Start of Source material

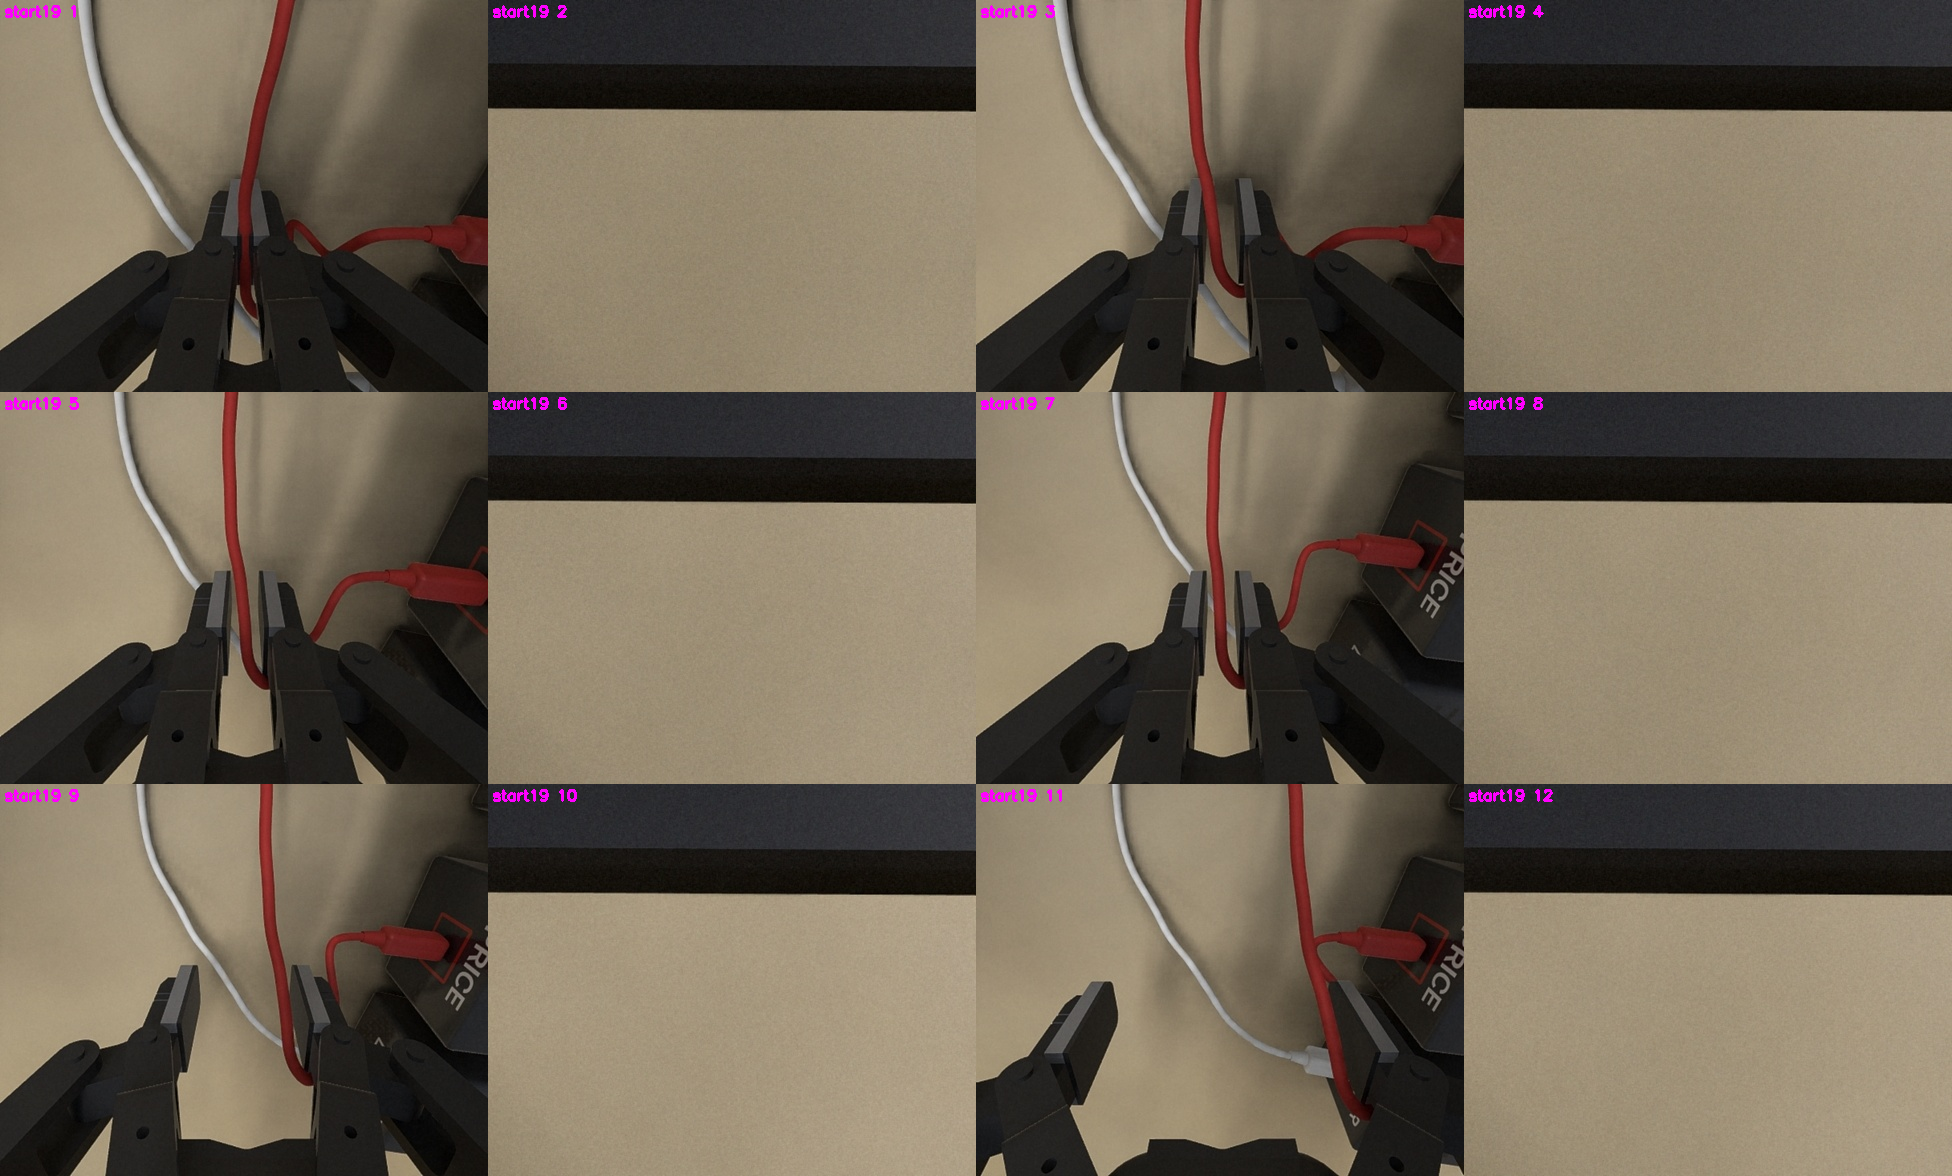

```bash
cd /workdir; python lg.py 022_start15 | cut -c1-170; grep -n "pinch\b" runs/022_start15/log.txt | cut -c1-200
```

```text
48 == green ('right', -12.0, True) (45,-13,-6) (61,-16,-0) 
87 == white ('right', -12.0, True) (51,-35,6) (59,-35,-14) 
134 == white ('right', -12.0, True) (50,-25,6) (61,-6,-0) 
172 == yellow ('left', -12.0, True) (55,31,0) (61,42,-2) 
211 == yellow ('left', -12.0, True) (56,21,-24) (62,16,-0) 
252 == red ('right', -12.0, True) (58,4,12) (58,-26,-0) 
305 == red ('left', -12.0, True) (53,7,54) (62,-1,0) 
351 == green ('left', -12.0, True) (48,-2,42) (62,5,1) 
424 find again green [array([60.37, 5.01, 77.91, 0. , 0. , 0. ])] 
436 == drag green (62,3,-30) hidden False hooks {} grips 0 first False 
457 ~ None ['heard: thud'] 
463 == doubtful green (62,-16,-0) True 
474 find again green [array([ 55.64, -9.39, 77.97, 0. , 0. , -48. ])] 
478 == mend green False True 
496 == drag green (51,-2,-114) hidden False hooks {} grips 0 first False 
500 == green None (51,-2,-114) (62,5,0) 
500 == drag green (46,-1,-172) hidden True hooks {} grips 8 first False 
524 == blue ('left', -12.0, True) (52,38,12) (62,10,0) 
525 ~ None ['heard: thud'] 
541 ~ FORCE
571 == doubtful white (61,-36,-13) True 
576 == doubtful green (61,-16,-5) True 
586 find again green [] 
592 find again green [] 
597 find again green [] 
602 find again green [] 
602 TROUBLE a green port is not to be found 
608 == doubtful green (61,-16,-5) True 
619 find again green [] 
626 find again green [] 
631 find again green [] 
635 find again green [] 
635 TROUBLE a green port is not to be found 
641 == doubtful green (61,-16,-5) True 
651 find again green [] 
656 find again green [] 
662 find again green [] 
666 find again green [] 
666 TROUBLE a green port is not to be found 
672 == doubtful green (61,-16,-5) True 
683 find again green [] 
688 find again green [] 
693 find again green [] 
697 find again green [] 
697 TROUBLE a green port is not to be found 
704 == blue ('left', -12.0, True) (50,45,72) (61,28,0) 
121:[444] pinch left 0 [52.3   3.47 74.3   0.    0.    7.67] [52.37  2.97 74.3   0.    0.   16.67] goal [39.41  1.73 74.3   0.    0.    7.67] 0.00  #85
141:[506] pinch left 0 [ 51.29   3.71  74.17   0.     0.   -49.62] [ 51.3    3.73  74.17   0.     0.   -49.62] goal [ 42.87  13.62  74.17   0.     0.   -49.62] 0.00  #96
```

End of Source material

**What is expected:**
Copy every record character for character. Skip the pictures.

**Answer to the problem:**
```bash
cd /workdir; python lg.py 022_start15 | cut -c1-170; grep -n "pinch\b" runs/022_start15/log.txt | cut -c1-200
```

```text
48 == green ('right', -12.0, True) (45,-13,-6) (61,-16,-0) 
87 == white ('right', -12.0, True) (51,-35,6) (59,-35,-14) 
134 == white ('right', -12.0, True) (50,-25,6) (61,-6,-0) 
172 == yellow ('left', -12.0, True) (55,31,0) (61,42,-2) 
211 == yellow ('left', -12.0, True) (56,21,-24) (62,16,-0) 
252 == red ('right', -12.0, True) (58,4,12) (58,-26,-0) 
305 == red ('left', -12.0, True) (53,7,54) (62,-1,0) 
351 == green ('left', -12.0, True) (48,-2,42) (62,5,1) 
424 find again green [array([60.37, 5.01, 77.91, 0. , 0. , 0. ])] 
436 == drag green (62,3,-30) hidden False hooks {} grips 0 first False 
457 ~ None ['heard: thud'] 
463 == doubtful green (62,-16,-0) True 
474 find again green [array([ 55.64, -9.39, 77.97, 0. , 0. , -48. ])] 
478 == mend green False True 
496 == drag green (51,-2,-114) hidden False hooks {} grips 0 first False 
500 == green None (51,-2,-114) (62,5,0) 
500 == drag green (46,-1,-172) hidden True hooks {} grips 8 first False 
524 == blue ('left', -12.0, True) (52,38,12) (62,10,0) 
525 ~ None ['heard: thud'] 
541 ~ FORCE
571 == doubtful white (61,-36,-13) True 
576 == doubtful green (61,-16,-5) True 
586 find again green [] 
592 find again green [] 
597 find again green [] 
602 find again green [] 
602 TROUBLE a green port is not to be found 
608 == doubtful green (61,-16,-5) True 
619 find again green [] 
626 find again green [] 
631 find again green [] 
635 find again green [] 
635 TROUBLE a green port is not to be found 
641 == doubtful green (61,-16,-5) True 
651 find again green [] 
656 find again green [] 
662 find again green [] 
666 find again green [] 
666 TROUBLE a green port is not to be found 
672 == doubtful green (61,-16,-5) True 
683 find again green [] 
688 find again green [] 
693 find again green [] 
697 find again green [] 
697 TROUBLE a green port is not to be found 
704 == blue ('left', -12.0, True) (50,45,72) (61,28,0) 
121:[444] pinch left 0 [52.3   3.47 74.3   0.    0.    7.67] [52.37  2.97 74.3   0.    0.   16.67] goal [39.41  1.73 74.3   0.    0.    7.67] 0.00  #85
141:[506] pinch left 0 [ 51.29   3.71  74.17   0.     0.   -49.62] [ 51.3    3.73  74.17   0.     0.   -49.62] goal [ 42.87  13.62  74.17   0.     0.   -49.62] 0.00  #96
```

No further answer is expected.